OH - and I have a GREAT recipe for you after the video.

Okay - so now for the recipe. My friend Sue Farrant shared this with me - she uses some fun Ipad app to find and store recipes called My Recipe Book. The original recipe is from, but I modified it. Here is my modified version. And it's AMAZING. Even better left over.
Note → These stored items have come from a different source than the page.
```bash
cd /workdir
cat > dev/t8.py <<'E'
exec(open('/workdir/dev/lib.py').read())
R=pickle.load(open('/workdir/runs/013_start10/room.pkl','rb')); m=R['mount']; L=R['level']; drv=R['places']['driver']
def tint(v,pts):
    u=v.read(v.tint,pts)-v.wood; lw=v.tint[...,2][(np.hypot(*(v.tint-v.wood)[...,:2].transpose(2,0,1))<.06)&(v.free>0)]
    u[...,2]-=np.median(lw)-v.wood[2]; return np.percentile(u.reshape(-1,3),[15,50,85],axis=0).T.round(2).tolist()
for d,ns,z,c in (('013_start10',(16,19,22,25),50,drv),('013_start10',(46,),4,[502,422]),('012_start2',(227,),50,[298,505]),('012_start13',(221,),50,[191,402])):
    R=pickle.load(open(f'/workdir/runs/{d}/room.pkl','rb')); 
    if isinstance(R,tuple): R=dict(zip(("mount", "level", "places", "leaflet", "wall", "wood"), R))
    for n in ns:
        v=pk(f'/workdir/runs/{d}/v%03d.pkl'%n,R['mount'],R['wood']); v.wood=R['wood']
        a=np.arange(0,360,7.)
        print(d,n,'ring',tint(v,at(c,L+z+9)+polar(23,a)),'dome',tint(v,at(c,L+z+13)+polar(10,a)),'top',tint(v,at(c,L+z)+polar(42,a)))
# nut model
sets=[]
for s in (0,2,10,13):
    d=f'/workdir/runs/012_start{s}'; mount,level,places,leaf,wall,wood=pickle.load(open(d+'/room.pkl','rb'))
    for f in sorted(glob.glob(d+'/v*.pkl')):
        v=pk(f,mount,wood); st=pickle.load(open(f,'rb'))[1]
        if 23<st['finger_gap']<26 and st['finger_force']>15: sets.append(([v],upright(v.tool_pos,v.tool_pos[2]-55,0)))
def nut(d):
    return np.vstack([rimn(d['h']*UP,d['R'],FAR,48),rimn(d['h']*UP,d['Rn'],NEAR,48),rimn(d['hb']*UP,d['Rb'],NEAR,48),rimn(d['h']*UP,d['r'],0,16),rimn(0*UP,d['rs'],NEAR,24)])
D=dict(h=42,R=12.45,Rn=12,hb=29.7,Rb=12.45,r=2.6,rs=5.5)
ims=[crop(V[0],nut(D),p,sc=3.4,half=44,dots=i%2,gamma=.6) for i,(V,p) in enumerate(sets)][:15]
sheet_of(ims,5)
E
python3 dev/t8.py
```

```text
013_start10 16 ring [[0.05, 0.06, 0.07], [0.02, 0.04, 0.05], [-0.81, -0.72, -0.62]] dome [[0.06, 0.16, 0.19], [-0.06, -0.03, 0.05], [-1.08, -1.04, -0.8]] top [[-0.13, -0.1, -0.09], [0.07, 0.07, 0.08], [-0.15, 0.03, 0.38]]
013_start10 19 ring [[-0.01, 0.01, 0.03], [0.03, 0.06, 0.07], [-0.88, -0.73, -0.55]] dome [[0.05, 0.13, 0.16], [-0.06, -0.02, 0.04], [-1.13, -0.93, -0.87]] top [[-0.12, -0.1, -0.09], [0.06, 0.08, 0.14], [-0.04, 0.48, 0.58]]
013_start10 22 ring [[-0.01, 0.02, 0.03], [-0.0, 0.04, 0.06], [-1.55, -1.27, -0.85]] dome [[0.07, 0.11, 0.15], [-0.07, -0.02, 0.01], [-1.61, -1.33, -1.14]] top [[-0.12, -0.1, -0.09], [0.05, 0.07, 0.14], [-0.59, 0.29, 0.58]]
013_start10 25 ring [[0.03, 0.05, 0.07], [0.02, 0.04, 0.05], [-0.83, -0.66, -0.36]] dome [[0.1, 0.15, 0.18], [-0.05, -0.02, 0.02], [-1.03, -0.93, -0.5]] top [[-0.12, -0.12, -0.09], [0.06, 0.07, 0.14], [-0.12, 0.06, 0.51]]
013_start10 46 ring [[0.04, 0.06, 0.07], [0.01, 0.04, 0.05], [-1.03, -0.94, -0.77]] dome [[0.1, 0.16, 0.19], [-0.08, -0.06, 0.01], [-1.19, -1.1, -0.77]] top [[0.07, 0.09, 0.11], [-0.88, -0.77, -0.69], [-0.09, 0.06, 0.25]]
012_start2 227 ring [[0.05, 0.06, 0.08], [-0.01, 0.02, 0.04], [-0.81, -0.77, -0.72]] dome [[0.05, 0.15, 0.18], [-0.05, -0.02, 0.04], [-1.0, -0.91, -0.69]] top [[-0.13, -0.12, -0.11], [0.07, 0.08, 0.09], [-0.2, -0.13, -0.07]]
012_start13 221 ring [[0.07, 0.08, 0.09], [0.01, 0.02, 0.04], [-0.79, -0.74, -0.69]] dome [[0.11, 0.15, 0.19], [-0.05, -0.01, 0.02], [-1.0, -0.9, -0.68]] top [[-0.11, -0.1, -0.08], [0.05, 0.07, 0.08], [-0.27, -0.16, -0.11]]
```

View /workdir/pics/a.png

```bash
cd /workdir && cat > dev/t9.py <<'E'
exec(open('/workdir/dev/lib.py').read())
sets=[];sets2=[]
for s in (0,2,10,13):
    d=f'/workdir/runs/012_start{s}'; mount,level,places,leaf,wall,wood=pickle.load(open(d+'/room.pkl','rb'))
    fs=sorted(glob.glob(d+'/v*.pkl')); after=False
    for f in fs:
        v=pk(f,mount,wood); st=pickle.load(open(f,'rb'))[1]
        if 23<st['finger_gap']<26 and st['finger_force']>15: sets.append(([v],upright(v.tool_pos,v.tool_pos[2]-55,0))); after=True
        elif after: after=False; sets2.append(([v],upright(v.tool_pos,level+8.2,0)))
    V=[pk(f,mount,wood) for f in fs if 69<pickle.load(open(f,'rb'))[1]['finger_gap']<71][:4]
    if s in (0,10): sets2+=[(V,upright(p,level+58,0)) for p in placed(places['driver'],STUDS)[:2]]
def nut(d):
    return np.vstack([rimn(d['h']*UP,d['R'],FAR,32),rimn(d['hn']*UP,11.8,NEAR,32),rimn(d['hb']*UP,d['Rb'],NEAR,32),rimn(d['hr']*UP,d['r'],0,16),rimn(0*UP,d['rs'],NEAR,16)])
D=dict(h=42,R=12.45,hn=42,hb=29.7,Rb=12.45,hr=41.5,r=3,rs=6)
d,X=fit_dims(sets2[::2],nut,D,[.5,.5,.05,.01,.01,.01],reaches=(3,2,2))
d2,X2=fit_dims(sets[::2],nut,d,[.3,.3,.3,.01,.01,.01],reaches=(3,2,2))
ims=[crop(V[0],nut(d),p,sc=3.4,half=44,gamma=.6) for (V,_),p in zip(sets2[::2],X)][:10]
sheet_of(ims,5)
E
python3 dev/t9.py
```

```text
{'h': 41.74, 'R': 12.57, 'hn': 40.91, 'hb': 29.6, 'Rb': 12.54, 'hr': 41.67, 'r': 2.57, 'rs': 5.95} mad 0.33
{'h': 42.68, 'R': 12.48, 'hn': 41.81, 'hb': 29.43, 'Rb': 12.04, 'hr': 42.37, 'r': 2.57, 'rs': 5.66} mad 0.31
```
Crunchy Salad with Quinoa and Ginger/Lime/Peanut dressing.

  • ¾ cup uncooked quinoa
  • 1 Cup diced red cabbage
  • 1 red bell pepper, diced
  • 1/2 red onion, diced
  • 1/2 Cup chopped cilantro
  • 1/4 Cup diced green onions
  • 1/2 Cup honey roasted peanuts, crushed
  • Fresh lime, for a bit of tang (I used one half, squeezed - next time I’d squeeze both)
  • For the dressing:
  • 1/4 Cup all natural peanut butter (next time I’d use a sweetened one or up the honey)
  • 2 tsp freshly grated ginger
  • 3 Tbsp soy sauce
  • 1 Tbsp honey
  • 1 Tbsp red wine vinegar (I used white wine vinegar - what I had)
  • 1 tsp sesame oil (I used hot sesame oil)
  • 1 tsp olive oil

  1. To cook quinoa: Rinse quinoa with cold water in mesh strainer - it will be bitter if you don’t, you knuckleheads. In a medium saucepan, bring 1 ½ cups of water to a boil. Add in quinoa and bring mixture to a boil. Cover, reduce heat to low and let simmer for 15-20 minutes or until quinoa has absorbed all of the water. Remove from heat and fluff quinoa with fork; place in large bowl and set aside to cool for about 10 minutes. You should have a little over 2 cups of quinoa.
  2. To make dressing: Add peanut butter and honey or agave to a medium microwave safe bowl; heat in microwave for 20 seconds. Add in ginger, soy sauce, vinegar, and both sesame and olive oil and stir until mixture is smooth and creamy.
  3. Add as much or as little dressing as you’d like to the quinoa. I always start out with a little bit of dressing and usually add more to suit my taste preferences. Alternatively you can save the dressing for later and add when you are ready to eat; however the flavors of the dressing usually soak into the salad so I love adding it to the quinoa first. (I added all of it)
  4. Next fold in red pepper, onion, cabbage and cilantro into the quinoa. Garnish with peanuts and green onions (I didn’t read ahead and just incorporated them). Serve chilled or at room temperature with lime wedges if desired.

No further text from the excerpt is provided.